Lol I don’t think you’re upset that those “2 minutes” could be used for washing your teeth or something else. You’re just frustrated because you have to do the same radicals and kanji twice. I don’t think you’re being honest about the whole “having stuff to do” :sweat_smile:.

And what would be wrong about being frustrated with having to do pointless busywork?
I’d presume a lot of people are fine with cleaning even if it’s not fun, cause hygiene is important and then things are nice and pretty again. But then having someone spill dirt all over the floor just so that it can be cleaned again for no other reason? No thanks.
And wild concept: People can have some chill free time one day, and be in a rush another day. Unfortunately by the nature of SRS WK requires attention on either day.

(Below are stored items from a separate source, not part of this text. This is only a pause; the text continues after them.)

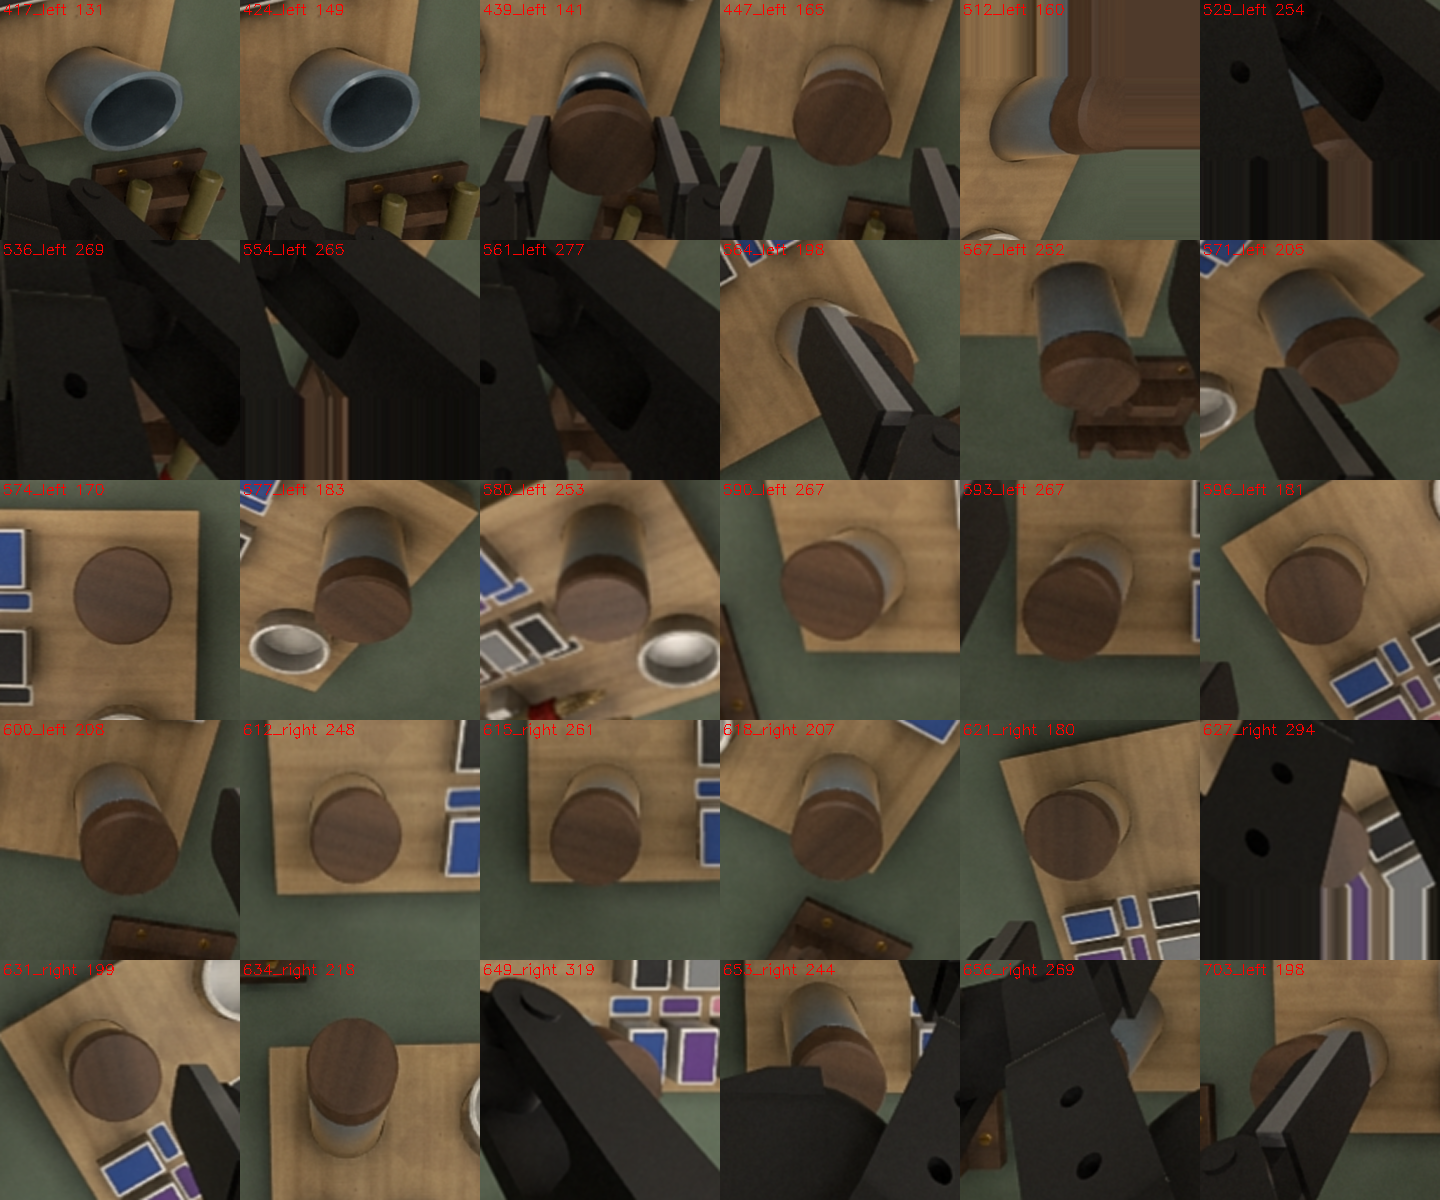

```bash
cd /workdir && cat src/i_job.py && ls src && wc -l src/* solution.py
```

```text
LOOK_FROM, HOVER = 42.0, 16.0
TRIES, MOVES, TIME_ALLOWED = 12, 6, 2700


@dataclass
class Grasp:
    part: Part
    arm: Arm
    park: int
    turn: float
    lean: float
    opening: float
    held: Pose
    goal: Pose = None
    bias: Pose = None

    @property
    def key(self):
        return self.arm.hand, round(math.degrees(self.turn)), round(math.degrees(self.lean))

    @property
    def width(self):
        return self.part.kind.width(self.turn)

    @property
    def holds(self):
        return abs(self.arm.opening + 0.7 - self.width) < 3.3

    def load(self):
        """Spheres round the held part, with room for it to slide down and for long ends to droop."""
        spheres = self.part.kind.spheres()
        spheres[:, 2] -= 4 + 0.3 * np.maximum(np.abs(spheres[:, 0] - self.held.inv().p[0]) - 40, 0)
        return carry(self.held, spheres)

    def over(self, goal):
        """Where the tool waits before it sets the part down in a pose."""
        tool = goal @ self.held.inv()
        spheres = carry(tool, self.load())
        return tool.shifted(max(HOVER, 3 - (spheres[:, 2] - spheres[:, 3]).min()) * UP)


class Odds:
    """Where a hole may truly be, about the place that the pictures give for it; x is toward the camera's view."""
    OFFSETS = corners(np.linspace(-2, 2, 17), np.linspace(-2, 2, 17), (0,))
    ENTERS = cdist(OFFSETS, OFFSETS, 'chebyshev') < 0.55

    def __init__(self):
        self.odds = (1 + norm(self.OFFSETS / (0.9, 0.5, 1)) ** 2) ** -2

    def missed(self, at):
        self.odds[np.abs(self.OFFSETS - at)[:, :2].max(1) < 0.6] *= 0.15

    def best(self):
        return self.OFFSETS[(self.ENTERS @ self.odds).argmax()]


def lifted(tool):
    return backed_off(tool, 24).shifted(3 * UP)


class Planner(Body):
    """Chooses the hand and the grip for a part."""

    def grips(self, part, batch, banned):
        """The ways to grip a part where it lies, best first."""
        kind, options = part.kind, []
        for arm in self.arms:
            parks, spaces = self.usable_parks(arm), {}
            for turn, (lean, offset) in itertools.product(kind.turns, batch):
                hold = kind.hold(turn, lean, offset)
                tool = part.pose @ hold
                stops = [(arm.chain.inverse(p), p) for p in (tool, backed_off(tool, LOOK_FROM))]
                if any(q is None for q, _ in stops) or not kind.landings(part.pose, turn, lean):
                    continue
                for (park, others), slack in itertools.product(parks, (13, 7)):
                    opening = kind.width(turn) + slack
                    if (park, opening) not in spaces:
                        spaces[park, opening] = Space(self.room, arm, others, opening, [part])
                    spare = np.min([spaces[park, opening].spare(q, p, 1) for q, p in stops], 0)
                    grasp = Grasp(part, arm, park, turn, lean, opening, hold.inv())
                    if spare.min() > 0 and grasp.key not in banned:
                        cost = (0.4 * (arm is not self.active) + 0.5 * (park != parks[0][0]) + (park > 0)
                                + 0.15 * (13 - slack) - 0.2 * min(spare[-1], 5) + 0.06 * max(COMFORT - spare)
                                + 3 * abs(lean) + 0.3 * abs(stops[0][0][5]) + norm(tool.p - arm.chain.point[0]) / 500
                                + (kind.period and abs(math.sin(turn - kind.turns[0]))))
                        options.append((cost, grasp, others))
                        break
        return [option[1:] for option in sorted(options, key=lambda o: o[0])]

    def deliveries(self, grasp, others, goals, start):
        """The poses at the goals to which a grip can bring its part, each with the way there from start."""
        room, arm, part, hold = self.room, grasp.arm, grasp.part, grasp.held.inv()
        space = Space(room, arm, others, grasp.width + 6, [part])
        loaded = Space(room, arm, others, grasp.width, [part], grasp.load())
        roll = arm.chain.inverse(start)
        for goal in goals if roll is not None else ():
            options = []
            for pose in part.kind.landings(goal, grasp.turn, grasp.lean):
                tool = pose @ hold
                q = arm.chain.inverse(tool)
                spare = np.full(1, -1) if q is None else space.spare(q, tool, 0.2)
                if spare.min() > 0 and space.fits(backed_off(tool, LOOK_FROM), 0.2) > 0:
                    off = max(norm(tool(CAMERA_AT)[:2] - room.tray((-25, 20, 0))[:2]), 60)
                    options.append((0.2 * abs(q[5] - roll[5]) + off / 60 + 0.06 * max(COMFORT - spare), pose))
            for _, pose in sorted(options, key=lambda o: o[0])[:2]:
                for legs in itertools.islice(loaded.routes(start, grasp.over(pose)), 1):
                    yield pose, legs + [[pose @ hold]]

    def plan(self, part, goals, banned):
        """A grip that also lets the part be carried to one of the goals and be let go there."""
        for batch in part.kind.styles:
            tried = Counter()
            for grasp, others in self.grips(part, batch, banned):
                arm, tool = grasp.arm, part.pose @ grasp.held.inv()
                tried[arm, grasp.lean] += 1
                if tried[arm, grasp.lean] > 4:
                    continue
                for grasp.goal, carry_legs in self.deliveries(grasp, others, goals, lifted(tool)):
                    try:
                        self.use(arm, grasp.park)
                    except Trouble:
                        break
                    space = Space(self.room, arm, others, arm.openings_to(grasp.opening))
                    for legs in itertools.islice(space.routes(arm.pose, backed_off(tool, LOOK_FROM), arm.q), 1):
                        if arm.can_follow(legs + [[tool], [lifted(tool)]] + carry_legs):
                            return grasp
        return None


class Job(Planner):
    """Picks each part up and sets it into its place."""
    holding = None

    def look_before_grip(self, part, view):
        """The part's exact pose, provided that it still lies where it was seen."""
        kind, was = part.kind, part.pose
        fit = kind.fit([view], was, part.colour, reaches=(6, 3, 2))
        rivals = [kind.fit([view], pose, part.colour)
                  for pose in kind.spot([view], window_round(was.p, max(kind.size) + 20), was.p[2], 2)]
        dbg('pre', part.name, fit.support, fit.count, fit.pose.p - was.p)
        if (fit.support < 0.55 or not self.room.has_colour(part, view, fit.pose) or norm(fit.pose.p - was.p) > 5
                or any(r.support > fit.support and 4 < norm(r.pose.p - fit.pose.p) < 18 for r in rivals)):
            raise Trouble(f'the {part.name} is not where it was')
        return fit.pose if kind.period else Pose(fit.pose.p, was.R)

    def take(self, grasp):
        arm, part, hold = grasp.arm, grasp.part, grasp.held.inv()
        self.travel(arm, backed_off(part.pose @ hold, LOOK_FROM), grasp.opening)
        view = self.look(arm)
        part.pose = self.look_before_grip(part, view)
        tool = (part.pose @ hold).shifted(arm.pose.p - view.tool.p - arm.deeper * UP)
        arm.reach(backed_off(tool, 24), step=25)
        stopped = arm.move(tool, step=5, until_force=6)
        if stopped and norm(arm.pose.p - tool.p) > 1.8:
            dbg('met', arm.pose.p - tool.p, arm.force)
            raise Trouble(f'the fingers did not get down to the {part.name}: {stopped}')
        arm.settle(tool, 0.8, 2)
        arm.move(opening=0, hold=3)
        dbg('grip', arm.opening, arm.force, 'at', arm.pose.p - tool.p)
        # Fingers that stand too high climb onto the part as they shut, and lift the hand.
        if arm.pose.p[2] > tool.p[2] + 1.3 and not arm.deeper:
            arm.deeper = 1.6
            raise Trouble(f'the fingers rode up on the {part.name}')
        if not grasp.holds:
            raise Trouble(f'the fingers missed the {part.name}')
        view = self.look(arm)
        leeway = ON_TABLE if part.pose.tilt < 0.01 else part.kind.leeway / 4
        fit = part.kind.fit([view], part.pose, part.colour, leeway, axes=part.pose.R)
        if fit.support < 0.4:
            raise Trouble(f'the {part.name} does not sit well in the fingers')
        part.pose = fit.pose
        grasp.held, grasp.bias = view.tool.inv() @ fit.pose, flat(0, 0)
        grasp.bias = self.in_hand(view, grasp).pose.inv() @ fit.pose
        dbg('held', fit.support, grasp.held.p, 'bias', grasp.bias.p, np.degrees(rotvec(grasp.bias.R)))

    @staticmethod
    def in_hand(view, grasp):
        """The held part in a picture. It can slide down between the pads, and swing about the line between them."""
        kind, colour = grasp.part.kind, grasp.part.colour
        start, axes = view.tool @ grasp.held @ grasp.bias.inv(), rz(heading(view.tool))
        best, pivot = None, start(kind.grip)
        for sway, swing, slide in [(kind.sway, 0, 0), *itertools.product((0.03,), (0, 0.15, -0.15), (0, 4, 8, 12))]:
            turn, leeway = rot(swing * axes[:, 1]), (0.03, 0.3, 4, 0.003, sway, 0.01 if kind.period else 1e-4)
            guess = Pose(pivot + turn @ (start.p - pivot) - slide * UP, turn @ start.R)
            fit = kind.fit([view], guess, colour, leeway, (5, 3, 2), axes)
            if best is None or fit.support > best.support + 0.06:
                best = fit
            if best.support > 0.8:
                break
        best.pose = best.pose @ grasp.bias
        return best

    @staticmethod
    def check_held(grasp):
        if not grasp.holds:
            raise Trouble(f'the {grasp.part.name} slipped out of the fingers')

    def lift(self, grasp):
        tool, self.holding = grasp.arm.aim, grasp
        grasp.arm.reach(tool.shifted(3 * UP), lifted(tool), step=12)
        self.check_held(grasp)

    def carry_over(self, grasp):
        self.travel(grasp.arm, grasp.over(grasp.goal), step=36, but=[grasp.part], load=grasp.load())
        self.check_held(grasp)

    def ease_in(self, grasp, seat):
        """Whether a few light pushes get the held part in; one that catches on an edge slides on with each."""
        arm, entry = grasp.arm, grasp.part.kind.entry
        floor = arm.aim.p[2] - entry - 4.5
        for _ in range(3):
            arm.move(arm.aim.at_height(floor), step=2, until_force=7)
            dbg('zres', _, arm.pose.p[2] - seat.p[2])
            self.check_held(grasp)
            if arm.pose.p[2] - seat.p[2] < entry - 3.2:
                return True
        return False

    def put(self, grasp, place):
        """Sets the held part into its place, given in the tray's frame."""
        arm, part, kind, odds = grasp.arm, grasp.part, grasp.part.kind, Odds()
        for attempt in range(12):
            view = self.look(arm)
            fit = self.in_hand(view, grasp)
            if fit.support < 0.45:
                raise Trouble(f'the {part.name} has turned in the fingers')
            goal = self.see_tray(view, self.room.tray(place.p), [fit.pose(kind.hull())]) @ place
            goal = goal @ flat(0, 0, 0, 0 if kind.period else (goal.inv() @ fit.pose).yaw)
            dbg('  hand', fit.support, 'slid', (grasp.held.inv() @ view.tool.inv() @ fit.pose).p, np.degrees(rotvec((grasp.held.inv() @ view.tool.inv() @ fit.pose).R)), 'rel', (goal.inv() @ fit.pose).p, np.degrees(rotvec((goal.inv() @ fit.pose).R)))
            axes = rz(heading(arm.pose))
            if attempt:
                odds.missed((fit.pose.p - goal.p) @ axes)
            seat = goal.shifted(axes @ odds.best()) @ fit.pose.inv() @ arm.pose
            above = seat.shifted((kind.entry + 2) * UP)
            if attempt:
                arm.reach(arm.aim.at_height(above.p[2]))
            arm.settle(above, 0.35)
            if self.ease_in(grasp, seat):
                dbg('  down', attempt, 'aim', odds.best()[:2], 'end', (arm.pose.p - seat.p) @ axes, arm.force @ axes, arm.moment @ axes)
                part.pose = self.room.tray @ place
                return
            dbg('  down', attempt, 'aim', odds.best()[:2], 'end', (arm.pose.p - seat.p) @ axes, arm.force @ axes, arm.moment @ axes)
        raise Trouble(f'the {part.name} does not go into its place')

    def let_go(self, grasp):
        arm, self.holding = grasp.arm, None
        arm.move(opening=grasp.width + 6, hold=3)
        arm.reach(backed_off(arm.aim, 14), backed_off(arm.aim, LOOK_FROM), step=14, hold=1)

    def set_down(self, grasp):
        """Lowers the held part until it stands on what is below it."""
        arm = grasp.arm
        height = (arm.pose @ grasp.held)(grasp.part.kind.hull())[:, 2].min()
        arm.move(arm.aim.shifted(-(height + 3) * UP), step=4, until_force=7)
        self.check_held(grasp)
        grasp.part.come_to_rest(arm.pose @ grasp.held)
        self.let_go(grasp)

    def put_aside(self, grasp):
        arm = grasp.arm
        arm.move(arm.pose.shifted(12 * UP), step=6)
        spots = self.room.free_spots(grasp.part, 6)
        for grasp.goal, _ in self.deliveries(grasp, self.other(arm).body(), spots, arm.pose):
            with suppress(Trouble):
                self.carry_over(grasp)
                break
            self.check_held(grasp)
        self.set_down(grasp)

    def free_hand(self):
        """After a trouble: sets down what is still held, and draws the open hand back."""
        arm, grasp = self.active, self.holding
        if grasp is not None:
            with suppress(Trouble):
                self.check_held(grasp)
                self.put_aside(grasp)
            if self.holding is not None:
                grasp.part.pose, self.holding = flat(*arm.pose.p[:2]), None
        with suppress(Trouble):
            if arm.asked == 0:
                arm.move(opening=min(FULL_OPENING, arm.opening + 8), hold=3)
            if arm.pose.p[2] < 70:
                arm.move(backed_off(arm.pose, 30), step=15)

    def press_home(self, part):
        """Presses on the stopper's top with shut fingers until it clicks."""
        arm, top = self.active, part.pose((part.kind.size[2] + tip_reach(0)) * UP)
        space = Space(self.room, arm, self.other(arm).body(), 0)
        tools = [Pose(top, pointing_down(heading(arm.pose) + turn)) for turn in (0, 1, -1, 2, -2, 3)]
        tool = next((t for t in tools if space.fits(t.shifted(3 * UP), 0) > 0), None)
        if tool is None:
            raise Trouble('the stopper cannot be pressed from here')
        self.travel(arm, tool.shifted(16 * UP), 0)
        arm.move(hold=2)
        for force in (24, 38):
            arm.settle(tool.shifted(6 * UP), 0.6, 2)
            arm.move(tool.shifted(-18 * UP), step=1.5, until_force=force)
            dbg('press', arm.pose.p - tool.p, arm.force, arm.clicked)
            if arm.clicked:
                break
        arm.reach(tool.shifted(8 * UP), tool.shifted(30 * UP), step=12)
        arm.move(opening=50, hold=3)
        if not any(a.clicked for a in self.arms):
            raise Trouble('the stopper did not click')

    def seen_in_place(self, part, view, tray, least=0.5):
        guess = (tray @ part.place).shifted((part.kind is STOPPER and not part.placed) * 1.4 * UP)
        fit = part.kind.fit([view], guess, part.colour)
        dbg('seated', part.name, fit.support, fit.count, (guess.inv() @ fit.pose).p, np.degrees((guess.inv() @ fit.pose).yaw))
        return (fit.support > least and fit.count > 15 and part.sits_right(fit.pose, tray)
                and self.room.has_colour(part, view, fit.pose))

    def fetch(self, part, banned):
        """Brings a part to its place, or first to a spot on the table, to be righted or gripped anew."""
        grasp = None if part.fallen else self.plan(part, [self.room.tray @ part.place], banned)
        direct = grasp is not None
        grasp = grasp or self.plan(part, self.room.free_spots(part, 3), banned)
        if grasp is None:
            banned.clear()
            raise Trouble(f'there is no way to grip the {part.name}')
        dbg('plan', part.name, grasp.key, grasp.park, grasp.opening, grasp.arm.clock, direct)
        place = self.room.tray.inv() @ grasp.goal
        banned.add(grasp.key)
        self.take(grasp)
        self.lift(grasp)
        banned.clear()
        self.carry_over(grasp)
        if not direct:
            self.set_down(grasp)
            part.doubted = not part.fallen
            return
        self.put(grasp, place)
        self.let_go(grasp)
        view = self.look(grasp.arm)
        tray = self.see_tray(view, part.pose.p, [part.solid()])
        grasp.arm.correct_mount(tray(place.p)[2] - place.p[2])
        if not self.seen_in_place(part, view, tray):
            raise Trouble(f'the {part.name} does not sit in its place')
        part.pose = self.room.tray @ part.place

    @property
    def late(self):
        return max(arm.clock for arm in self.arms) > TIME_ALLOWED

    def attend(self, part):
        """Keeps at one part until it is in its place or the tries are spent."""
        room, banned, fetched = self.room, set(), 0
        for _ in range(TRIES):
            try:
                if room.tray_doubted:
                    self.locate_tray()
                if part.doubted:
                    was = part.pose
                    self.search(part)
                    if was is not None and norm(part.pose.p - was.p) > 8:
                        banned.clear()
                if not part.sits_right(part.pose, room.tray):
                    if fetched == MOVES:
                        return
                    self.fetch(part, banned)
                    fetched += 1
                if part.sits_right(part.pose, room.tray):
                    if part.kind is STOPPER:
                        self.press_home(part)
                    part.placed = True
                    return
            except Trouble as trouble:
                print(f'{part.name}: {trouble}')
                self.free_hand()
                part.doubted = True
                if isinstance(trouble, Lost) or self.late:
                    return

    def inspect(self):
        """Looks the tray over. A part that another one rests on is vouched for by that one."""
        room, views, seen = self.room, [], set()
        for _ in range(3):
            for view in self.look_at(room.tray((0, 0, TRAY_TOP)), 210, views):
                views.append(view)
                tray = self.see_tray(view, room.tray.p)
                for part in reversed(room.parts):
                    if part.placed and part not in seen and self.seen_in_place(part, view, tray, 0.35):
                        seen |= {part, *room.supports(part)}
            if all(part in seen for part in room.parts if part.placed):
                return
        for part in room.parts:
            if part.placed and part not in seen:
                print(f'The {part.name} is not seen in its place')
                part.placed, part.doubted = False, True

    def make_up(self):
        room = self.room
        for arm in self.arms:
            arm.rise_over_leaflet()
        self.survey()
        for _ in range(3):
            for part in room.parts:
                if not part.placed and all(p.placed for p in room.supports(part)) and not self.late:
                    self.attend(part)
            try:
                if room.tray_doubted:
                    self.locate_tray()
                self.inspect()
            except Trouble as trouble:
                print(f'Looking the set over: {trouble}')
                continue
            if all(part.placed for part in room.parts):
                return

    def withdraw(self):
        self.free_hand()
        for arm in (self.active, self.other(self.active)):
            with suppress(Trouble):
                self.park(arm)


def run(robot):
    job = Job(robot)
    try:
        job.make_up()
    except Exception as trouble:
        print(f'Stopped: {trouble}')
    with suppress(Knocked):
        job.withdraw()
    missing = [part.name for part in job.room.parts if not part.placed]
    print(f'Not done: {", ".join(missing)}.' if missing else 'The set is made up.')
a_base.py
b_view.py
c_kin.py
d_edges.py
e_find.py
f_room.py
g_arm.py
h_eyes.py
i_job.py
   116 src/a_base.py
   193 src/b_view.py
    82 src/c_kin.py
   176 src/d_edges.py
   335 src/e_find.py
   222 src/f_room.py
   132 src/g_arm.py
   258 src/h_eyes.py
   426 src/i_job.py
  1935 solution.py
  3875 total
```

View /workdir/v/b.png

I don’t think you can really compare writing up a couple of radicals with cleaning your house, very different amount of time and effort

since radicals dont make reviews pile up for them (I guess) if I make mistakes with them I dont care actually.

One is lots of little things that add up, the other takes a bit more time on its own. But when I clean the house at least I have a clean house, when I repeat radicals I already ‘know’ as kanji I gain exactly nothing. Compare it to spam mail then. Sure, it doesn’t take a lot of time to delete one, or two, or three, yet they can be a major nuisance.

1 Like

It’s quite quick to delete them still and, same as radicals, doing so barely takes any time. Anyways, at the end of the day you do you and I have nothing to do with what you decide to do with your lessons, but all I’m saying is that shaving a minute here and there will not matter at all in your (hopefully, if that’s your end goal) long journey to fluency.